The distance transform of an image is defined as a new image in which every output pixel is set to a value equal to the distance to the nearest zero pixel in the input image. It should be immediately obvious that the typical input to a distance transform should be some kind of edge image. In most applications the input to the distance transform is an output of an edge detector such as the Canny edge detector that has been inverted (so that the edges have value zero and the non-edges are nonzero).
In practice, the distance transform is carried out by using a mask that is typically a 3-by-3 or 5-by-5 array. Each point in the array defines the "distance" to be associated with a point in that particular position relative to the center of the mask. Larger distances are built up (and thus approximated) as sequences of "moves" defined by the entries in the mask. This means that using a larger mask will yield more accurate distances.
Depending on the desired distance metric, the appropriate mask is automatically selected from a set known to OpenCV. It is also possible to tell OpenCV to compute "exact" distances according to some formula appropriate to the selected metric, but of course this is much slower.
The distance metric can be any of several different types, including the classic L2 (Cartesian) distance metric; see Table 6-2 for a listing. In addition to these you may define a custom metric and associate it with your own custom mask.
When calling the OpenCV distance transform function, the output image should be a 32-bit
floating-point image (i.e., IPL_DEPTH_32F).
Void cvDistTransform( const CvArr* src, CvArr* dst, int distance_type = CV_DIST_L2, int mask_size = 3, const float* kernel = NULL, CvArr* labels = NULL );
There are several optional parameters when calling cvDistTransform(). The first is distance_type, which indicates the distance metric to be used. The available
values for this argument are defined in Borgefors (1986) [Borgefors86].

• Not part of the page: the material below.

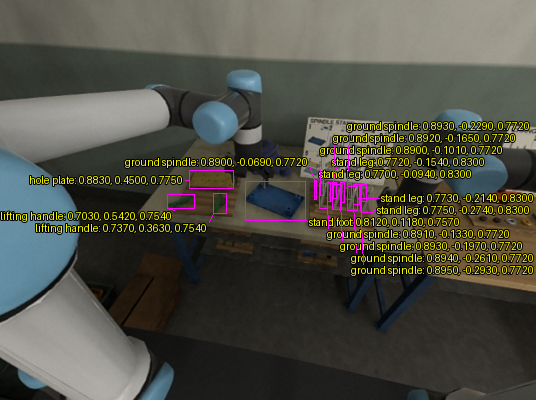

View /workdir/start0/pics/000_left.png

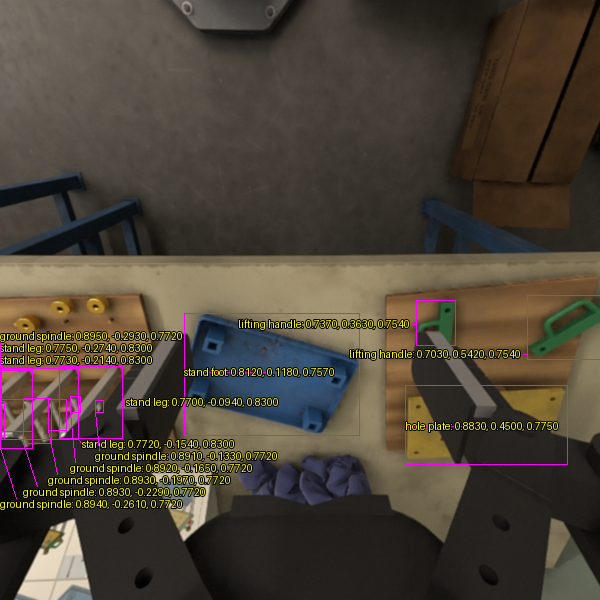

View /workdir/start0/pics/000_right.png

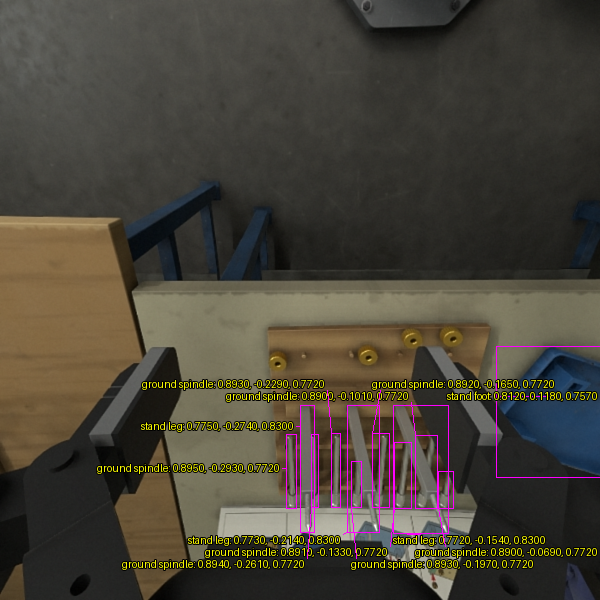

After the distance type is the mask_size, which may
be 3 (choose CV_DIST_MASK_3) or 5 (choose CV_DIST_MASK_5); alternatively, distance computations can be
made without a kernel[87] (choose CV_DIST_MASK_PRECISE). The kernel argument to cvDistanceTransform() is the distance mask to be used in the case of custom
metric. These kernels are constructed according to the method of Gunilla Borgefors, two
examples of which are shown in Figure 6-20. The
last argument, labels, indicates that associations should
be made between individual points and the nearest connected component consisting of zero
pixels. When labels is non-NULL, it must be a pointer to an array of integer values the same size as the
input and output images. When the function returns, this image can be read to determine
which object was closest to the particular pixel under consideration. Figure 6-21 shows the outputs of distance
transforms on a test pattern and a photographic image.